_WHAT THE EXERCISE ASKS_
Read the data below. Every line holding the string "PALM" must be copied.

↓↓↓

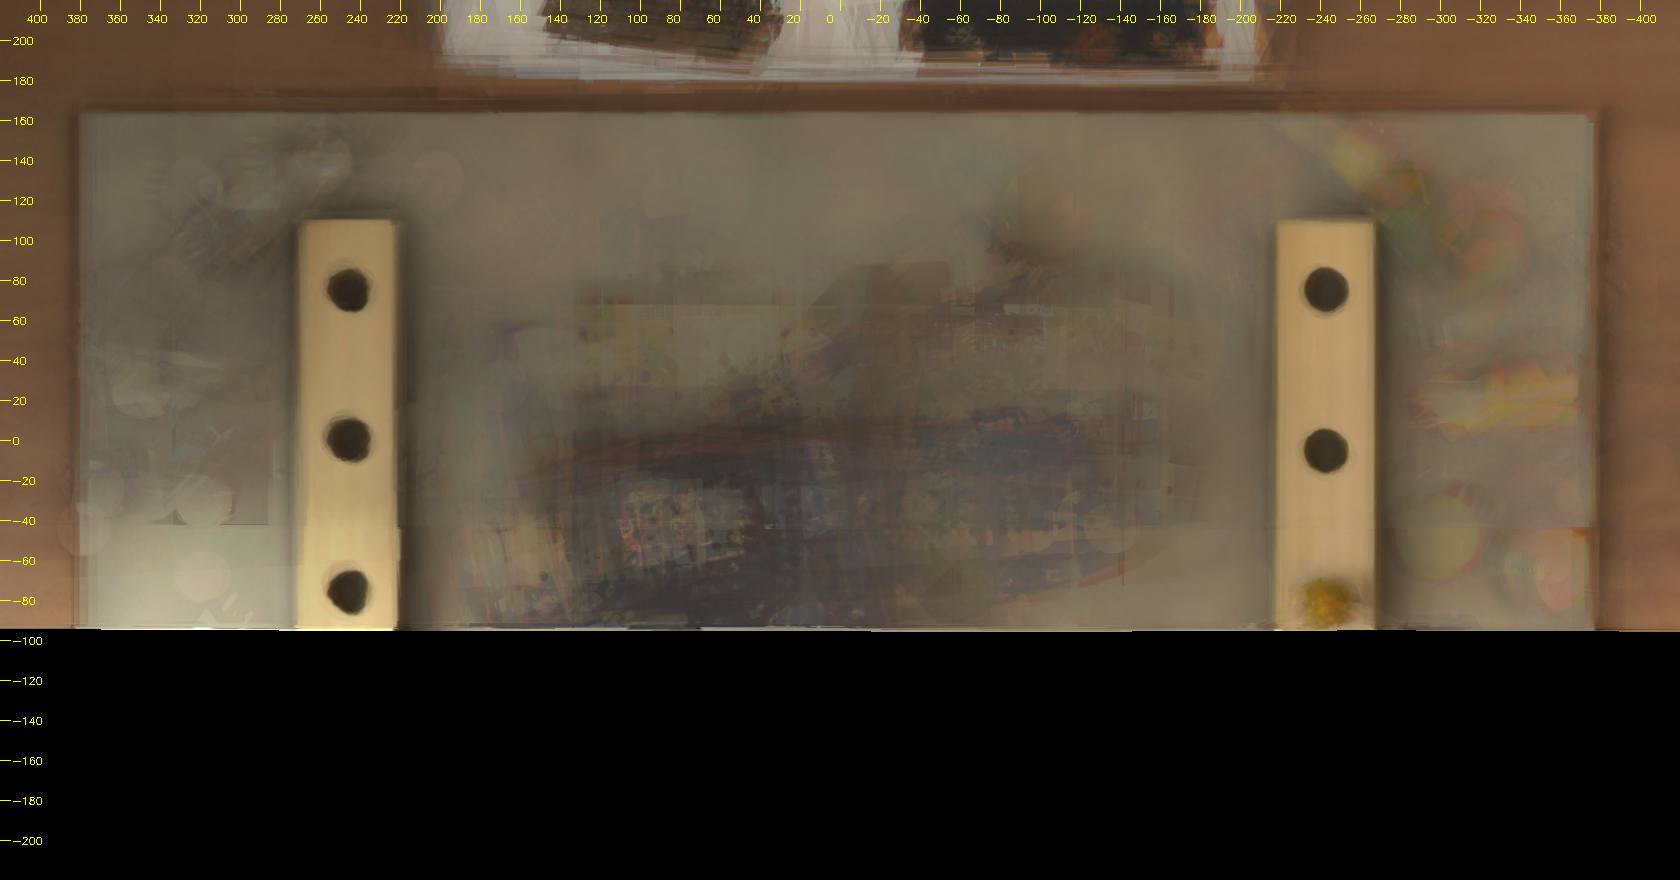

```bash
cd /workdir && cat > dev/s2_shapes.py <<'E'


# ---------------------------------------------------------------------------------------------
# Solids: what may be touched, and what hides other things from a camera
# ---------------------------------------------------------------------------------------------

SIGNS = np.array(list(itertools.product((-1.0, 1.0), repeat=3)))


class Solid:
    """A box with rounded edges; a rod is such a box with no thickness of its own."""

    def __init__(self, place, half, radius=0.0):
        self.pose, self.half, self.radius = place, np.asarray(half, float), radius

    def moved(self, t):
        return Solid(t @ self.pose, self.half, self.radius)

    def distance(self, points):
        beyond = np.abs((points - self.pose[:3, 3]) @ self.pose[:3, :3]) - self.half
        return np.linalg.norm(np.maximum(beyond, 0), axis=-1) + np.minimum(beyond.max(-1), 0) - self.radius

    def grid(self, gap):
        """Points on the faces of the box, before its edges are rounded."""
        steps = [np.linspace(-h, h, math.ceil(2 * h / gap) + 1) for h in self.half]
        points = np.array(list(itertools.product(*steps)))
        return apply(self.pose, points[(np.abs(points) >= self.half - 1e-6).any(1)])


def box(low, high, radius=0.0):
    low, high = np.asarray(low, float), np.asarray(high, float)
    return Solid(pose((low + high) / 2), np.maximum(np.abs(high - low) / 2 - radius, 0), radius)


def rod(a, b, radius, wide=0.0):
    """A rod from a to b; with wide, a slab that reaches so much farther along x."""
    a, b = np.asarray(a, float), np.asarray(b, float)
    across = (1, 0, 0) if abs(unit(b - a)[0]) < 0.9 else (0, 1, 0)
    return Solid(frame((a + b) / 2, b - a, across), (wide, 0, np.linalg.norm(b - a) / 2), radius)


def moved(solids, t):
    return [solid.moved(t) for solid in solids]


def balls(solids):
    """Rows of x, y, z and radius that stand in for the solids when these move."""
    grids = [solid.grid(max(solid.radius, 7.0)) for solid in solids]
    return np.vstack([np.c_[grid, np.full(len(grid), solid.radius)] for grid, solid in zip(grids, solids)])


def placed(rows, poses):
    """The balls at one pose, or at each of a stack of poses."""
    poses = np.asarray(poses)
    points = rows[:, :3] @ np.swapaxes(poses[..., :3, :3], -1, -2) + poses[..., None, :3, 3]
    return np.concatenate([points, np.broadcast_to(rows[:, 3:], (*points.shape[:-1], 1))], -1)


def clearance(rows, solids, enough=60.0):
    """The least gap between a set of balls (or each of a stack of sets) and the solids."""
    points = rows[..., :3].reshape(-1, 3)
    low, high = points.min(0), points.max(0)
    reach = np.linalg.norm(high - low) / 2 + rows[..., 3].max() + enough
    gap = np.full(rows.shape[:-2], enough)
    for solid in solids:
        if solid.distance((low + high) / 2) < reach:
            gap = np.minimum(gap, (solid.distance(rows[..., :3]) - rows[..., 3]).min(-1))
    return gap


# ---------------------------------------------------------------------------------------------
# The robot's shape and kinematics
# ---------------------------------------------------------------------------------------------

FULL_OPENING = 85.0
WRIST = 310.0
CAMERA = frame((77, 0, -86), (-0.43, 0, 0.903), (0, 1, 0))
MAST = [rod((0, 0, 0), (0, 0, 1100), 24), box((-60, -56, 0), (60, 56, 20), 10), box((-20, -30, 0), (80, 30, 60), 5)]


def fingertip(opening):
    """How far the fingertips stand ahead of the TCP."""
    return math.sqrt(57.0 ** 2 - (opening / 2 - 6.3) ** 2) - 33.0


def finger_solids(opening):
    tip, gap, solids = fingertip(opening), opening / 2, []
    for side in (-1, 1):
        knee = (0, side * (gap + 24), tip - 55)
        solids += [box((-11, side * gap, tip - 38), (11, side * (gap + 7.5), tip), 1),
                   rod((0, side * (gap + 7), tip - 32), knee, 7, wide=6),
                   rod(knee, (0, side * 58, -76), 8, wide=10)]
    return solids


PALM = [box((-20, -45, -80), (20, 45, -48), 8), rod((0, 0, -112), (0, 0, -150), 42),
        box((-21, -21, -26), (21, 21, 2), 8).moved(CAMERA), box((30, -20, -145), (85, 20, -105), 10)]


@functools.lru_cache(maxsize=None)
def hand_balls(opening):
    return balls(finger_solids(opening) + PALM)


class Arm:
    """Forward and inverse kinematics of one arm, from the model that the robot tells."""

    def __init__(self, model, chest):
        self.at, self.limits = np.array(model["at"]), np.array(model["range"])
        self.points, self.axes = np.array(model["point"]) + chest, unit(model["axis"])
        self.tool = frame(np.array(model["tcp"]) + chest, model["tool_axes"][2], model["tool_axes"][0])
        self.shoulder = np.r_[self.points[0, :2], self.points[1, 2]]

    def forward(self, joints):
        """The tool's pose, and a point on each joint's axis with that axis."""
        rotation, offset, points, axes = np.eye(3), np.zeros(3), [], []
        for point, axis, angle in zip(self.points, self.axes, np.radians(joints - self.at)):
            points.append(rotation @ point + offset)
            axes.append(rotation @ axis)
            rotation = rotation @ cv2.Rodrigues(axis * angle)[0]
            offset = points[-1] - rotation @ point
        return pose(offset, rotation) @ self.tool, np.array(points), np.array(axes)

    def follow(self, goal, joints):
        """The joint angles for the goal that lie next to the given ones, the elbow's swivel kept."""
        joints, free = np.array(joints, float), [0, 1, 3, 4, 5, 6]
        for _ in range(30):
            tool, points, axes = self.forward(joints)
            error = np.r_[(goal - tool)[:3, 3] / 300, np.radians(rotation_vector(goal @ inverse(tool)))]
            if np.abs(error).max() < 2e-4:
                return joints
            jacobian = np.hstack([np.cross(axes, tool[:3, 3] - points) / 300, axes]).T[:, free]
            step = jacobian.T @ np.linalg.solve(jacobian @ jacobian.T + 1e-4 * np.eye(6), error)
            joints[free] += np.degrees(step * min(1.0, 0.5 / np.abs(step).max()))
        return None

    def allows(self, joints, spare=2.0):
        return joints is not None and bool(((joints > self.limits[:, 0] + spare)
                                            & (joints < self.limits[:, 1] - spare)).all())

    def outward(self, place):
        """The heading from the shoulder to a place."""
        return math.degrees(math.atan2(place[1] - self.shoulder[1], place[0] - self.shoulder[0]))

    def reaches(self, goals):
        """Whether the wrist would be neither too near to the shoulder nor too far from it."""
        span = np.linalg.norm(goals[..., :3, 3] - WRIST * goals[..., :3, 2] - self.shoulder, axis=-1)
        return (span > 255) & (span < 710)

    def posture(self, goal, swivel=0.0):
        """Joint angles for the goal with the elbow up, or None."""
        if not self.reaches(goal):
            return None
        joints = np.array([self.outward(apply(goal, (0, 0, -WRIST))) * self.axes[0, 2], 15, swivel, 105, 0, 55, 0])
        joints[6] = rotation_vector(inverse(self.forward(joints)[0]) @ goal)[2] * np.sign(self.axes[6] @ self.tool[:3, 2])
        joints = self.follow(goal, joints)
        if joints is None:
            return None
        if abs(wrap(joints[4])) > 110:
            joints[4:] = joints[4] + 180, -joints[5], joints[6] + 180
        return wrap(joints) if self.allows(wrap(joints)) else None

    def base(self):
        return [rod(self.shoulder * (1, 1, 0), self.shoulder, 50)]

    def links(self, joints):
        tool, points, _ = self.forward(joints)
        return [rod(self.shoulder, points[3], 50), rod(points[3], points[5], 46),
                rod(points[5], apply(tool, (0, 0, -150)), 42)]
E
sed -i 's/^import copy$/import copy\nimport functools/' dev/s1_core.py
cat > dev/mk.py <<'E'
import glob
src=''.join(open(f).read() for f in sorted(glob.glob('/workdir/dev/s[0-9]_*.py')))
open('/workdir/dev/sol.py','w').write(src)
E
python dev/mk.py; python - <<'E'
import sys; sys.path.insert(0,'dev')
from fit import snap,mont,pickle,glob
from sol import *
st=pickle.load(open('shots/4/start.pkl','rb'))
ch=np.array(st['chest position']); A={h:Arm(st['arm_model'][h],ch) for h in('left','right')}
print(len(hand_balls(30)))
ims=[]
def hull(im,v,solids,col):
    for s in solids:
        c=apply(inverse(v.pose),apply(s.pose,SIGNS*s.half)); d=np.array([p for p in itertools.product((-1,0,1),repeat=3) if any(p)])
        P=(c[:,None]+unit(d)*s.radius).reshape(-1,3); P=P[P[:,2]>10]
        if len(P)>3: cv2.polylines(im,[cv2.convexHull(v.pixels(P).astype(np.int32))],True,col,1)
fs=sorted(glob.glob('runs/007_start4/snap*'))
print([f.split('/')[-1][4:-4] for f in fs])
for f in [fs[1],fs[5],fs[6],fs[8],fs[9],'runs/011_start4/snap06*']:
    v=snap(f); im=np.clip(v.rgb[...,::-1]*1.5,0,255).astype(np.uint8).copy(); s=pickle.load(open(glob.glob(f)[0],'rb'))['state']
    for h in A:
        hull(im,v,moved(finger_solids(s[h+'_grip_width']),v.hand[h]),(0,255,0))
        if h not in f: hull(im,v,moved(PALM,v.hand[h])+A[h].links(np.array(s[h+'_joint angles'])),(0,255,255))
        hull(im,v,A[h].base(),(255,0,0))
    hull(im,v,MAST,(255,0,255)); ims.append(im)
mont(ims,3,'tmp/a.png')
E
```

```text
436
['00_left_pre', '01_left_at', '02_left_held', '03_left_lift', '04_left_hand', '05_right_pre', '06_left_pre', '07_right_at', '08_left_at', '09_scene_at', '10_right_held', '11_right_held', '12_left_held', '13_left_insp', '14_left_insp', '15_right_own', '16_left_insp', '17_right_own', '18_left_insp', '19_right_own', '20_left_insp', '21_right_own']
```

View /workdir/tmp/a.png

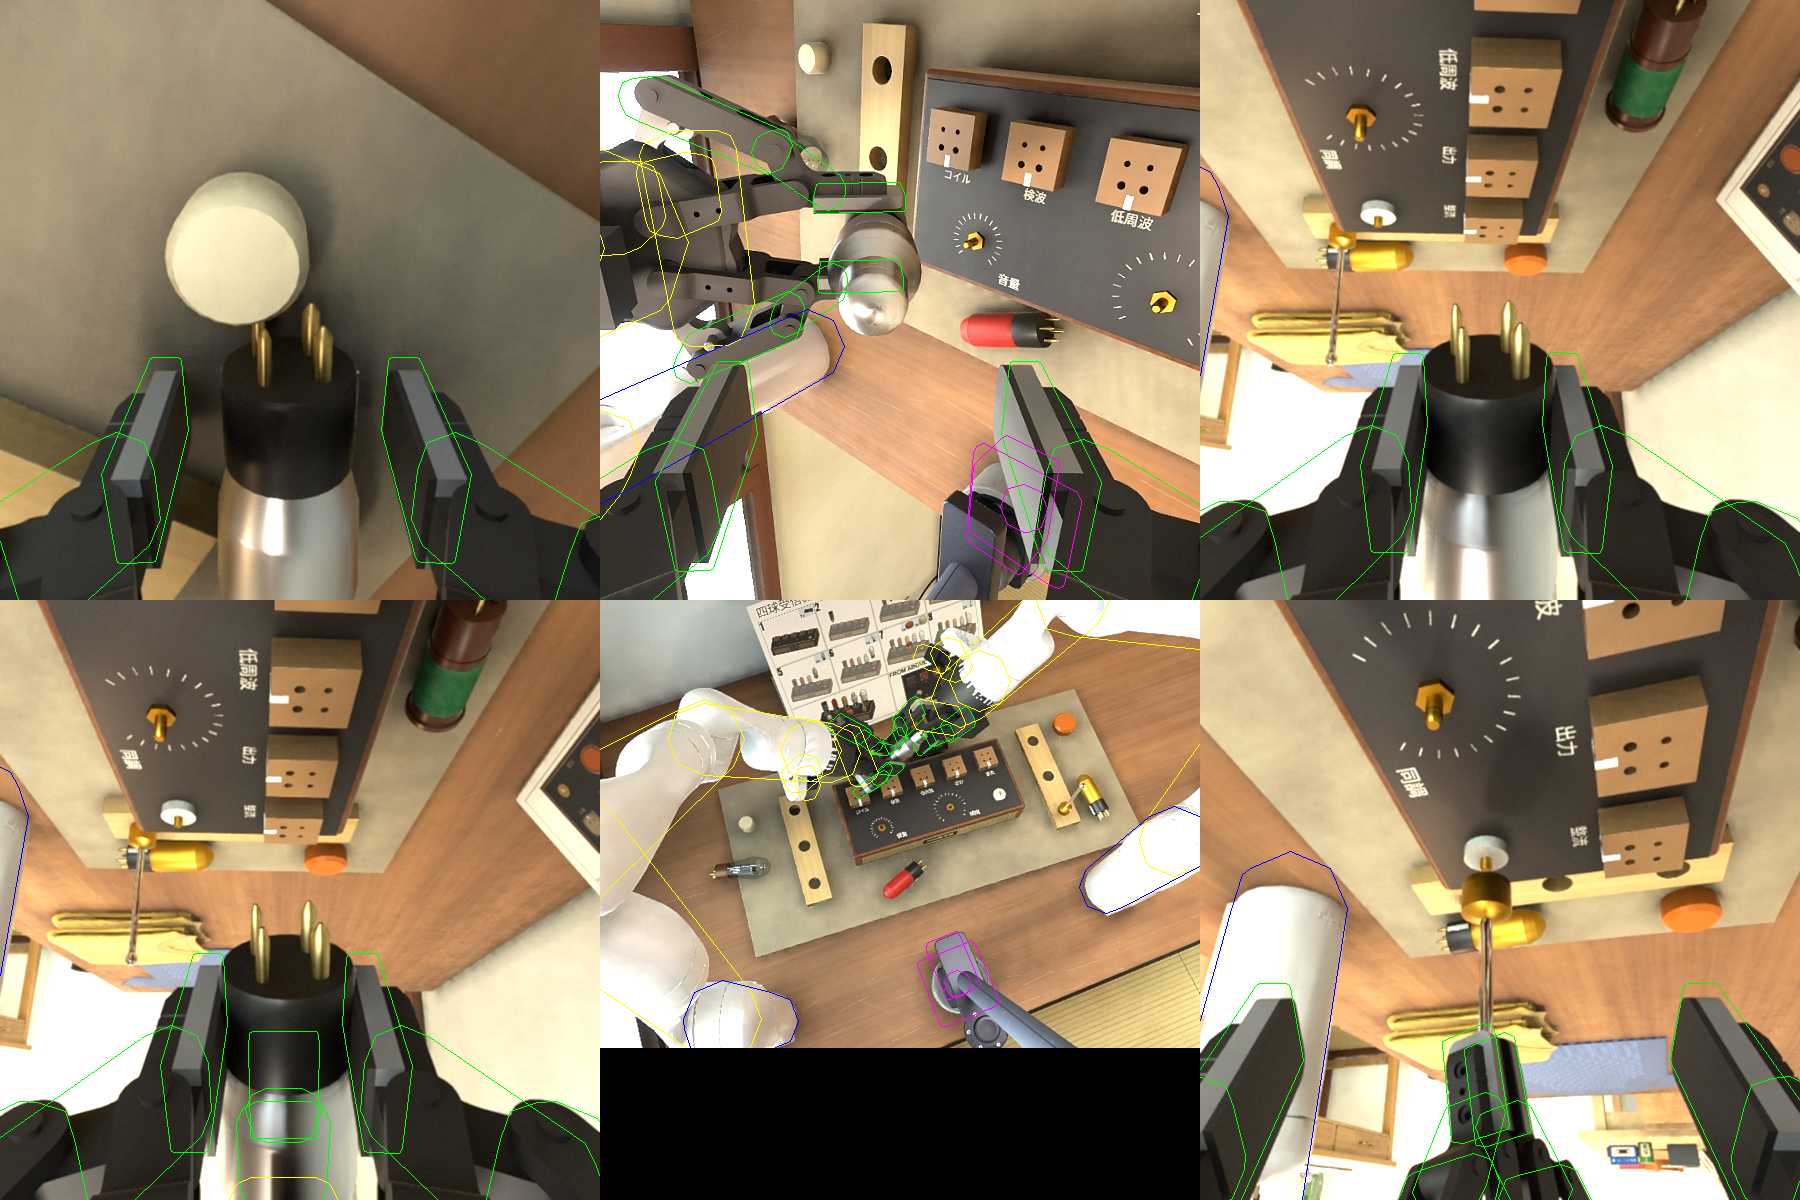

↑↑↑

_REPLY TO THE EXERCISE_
PALM = [box((-20, -45, -80), (20, 45, -48), 8), rod((0, 0, -112), (0, 0, -150), 42),
    return balls(finger_solids(opening) + PALM)
        if h not in f: hull(im,v,moved(PALM,v.hand[h])+A[h].links(np.array(s[h+'_joint angles'])),(0,255,255))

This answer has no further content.